Averaging analysis on a semi-active inerter–based suspension system with relative-acceleration–relative-velocity control

Abstract

The semi-active inerter–based suspension system with a semi-active inerter is proposed in this article to improve the dynamic performance of the passive one. The fluid inerter is used to implement the semi-active inerter and has two adjustable inertances: the maximum and minimum inertances. Based on the relative acceleration and relative velocity between the unsprung mass and sprung mass of the suspension system, and combined with the mechanical property of the semi-active inerter, the relative-acceleration–relative-velocity control strategy is proposed and has two different types: relative-acceleration–relative-velocity+− and relative-acceleration–relative-velocity−+ control strategies, respectively.
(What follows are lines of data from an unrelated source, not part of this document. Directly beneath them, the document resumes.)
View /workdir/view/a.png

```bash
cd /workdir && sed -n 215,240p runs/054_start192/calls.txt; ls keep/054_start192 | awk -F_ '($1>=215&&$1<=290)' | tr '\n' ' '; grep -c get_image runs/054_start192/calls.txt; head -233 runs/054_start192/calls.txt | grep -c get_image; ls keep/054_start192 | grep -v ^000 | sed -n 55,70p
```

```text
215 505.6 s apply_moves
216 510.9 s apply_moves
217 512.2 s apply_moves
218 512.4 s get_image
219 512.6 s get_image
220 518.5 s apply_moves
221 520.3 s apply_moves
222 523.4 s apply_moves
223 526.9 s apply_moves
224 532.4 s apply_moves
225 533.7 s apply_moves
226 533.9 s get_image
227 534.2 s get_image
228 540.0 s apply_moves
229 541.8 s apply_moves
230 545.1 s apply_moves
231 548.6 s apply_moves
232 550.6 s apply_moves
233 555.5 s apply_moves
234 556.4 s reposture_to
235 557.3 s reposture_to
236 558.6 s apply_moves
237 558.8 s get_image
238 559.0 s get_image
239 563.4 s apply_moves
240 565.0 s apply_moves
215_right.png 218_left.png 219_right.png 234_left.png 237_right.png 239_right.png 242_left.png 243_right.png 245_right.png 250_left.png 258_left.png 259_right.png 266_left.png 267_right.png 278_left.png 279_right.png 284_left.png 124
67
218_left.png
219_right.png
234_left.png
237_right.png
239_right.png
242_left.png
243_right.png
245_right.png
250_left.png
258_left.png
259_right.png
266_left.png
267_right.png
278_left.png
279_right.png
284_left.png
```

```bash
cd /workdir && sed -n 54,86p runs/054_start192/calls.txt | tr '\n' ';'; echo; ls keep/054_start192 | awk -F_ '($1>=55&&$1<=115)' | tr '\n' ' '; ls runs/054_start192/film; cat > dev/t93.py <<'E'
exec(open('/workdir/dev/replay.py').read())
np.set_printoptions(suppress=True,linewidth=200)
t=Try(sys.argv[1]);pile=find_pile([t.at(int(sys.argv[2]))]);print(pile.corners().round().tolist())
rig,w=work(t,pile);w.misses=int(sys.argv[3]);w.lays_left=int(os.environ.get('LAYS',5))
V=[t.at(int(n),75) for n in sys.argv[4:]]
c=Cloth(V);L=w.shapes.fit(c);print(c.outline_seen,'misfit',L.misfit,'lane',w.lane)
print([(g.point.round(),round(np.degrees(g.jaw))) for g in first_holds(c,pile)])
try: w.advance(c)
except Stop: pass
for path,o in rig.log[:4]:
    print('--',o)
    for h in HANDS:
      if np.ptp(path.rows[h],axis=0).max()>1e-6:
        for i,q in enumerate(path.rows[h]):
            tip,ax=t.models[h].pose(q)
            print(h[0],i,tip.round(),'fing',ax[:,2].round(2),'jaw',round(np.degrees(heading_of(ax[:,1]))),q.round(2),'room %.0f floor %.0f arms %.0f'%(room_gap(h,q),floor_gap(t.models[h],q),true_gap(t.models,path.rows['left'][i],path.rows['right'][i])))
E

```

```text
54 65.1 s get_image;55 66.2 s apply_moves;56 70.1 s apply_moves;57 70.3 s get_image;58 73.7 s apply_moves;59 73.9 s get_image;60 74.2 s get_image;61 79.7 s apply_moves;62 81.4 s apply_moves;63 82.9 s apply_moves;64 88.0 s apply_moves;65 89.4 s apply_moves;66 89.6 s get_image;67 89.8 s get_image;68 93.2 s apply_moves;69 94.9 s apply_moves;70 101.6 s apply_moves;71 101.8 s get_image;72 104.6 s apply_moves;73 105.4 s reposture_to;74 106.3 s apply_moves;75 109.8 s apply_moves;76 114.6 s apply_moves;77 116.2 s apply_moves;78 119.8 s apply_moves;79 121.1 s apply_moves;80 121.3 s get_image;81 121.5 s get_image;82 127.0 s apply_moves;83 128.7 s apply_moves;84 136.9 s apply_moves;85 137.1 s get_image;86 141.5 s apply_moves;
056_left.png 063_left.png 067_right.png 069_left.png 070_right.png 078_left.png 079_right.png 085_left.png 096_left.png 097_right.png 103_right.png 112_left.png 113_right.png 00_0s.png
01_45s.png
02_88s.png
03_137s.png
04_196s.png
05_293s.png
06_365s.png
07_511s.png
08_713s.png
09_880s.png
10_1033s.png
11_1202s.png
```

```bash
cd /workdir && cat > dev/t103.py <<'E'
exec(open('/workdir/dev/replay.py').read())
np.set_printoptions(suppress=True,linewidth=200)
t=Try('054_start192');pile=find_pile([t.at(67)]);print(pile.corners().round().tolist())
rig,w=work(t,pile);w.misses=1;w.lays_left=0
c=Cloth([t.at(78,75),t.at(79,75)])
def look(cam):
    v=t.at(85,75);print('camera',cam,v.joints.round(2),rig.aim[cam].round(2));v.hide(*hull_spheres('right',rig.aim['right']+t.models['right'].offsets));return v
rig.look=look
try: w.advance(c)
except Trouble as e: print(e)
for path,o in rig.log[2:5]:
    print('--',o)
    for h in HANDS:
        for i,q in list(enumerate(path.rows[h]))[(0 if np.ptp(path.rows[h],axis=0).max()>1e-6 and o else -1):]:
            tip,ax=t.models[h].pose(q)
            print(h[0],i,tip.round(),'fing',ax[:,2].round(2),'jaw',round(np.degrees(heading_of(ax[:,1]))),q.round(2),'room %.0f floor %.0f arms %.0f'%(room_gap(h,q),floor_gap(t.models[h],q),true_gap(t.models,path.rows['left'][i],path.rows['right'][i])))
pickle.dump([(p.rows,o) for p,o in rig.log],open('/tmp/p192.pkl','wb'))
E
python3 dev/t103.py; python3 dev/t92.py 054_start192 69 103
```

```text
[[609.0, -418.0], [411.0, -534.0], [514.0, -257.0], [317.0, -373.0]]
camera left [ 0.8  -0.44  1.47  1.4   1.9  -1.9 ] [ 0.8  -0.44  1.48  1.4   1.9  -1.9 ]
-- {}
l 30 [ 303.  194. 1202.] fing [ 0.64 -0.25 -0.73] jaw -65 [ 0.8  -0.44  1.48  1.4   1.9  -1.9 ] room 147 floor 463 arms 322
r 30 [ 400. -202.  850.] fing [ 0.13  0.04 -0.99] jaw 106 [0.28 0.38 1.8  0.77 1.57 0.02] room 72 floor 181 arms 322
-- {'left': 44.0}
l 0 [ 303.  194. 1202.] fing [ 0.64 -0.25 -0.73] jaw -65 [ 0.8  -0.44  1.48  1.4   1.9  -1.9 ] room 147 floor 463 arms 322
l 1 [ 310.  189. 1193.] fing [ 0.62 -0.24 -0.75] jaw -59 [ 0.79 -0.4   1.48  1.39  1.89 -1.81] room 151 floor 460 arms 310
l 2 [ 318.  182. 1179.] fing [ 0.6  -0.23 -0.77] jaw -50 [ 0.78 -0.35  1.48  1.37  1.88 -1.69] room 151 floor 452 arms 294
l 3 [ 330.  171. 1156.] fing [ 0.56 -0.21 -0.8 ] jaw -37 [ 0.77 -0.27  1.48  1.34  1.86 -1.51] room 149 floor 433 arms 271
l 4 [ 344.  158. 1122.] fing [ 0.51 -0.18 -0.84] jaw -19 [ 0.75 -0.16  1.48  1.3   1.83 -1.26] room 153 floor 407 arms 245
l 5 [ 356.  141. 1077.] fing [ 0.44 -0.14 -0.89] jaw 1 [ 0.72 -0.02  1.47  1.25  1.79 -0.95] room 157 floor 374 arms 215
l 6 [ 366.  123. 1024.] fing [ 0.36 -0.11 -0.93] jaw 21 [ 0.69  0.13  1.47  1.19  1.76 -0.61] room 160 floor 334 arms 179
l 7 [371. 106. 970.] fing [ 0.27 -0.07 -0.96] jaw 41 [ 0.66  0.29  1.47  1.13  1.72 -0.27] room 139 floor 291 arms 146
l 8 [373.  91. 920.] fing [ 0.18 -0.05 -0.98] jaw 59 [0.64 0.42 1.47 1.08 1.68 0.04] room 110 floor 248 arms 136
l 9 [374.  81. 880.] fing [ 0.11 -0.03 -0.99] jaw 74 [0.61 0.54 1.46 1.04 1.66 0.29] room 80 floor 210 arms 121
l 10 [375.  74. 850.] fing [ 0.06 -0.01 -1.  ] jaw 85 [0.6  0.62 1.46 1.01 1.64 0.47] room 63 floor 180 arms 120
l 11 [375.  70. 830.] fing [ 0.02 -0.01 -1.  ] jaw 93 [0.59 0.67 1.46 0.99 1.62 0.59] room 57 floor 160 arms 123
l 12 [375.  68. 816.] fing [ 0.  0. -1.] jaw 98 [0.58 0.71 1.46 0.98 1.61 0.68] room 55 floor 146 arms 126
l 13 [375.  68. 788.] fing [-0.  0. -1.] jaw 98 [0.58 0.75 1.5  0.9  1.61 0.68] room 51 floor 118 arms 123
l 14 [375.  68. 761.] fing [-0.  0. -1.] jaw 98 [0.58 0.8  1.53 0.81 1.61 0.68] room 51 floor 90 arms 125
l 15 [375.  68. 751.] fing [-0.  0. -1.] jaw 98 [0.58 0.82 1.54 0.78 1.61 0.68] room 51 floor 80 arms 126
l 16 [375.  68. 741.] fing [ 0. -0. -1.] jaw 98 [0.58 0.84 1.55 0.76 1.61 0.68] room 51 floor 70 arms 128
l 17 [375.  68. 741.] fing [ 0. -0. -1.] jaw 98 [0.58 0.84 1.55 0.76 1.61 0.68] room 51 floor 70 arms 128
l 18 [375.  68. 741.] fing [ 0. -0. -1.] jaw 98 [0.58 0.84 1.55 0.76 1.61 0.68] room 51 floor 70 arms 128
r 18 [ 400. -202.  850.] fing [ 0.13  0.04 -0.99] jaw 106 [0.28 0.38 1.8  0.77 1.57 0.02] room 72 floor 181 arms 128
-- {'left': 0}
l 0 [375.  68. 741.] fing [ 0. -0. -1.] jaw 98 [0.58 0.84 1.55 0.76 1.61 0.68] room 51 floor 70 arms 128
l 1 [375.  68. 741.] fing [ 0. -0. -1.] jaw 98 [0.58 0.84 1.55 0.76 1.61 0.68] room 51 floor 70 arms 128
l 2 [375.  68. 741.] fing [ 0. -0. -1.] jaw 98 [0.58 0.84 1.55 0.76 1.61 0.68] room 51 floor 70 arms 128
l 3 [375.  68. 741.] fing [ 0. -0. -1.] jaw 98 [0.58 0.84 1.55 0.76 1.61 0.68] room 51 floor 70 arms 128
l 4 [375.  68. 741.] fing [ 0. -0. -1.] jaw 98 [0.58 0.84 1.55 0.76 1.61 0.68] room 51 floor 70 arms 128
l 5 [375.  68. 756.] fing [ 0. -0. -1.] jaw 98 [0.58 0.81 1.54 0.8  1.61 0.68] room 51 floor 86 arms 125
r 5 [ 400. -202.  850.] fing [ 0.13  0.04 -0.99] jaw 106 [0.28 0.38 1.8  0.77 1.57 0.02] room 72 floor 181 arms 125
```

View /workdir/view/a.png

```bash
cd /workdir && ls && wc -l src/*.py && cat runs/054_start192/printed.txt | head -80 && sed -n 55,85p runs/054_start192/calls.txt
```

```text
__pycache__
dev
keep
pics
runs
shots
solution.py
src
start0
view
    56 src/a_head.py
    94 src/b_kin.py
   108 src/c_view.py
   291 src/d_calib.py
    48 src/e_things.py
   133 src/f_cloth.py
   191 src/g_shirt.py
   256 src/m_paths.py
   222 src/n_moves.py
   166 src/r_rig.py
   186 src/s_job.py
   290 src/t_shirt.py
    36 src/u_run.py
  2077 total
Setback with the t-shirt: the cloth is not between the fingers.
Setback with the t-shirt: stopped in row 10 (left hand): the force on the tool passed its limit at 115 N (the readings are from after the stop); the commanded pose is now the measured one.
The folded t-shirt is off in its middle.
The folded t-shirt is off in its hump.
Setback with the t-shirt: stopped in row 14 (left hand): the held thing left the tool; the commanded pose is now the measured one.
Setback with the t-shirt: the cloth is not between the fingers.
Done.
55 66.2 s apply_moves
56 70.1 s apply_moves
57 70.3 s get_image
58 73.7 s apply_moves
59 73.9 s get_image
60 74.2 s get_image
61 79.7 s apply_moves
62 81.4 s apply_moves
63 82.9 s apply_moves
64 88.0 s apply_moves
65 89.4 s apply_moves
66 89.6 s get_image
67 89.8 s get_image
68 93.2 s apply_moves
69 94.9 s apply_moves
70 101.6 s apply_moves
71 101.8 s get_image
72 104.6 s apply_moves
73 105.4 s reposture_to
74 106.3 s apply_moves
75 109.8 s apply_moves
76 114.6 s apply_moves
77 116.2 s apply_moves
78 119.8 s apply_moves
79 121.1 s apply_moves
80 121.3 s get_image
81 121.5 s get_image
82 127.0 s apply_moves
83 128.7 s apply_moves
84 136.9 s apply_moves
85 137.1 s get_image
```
The relative-acceleration–relative-velocity+− control strategy means adjusting the inertance of the semi-active inerter to the maximum one when the signs of relative acceleration and relative velocity are the same, and to the minimum one when the signs are the opposite, and the meaning of relative-acceleration–relative-velocity−+ control strategy does the reverse. The dynamic response of the semi-active inerter–based suspension system with the relative-acceleration–relative-velocity control strategy is obtained using the averaging method, and its dynamic performance is evaluated using three performance indices: vehicle body acceleration, dynamic tire load, and suspension system stroke. The results show that the semi-active inerter–based suspension system with the relative-acceleration–relative-velocity+− control strategy can have a better dynamic performance for the dynamic tire load and suspension system stroke in which the low-frequency and high-frequency resonance peaks can be smaller, but is poor for the vehicle body acceleration in which the high-frequency resonance peak can be significantly larger; whereas the relative-acceleration–relative-velocity−+ control strategy does the reverse. For smaller maximum and minimum inertances, the relative-acceleration–relative-velocity+− and relative-acceleration–relative-velocity−+ control strategies can achieve the corresponding better performance indices, with a small degeneration for the other performance indices.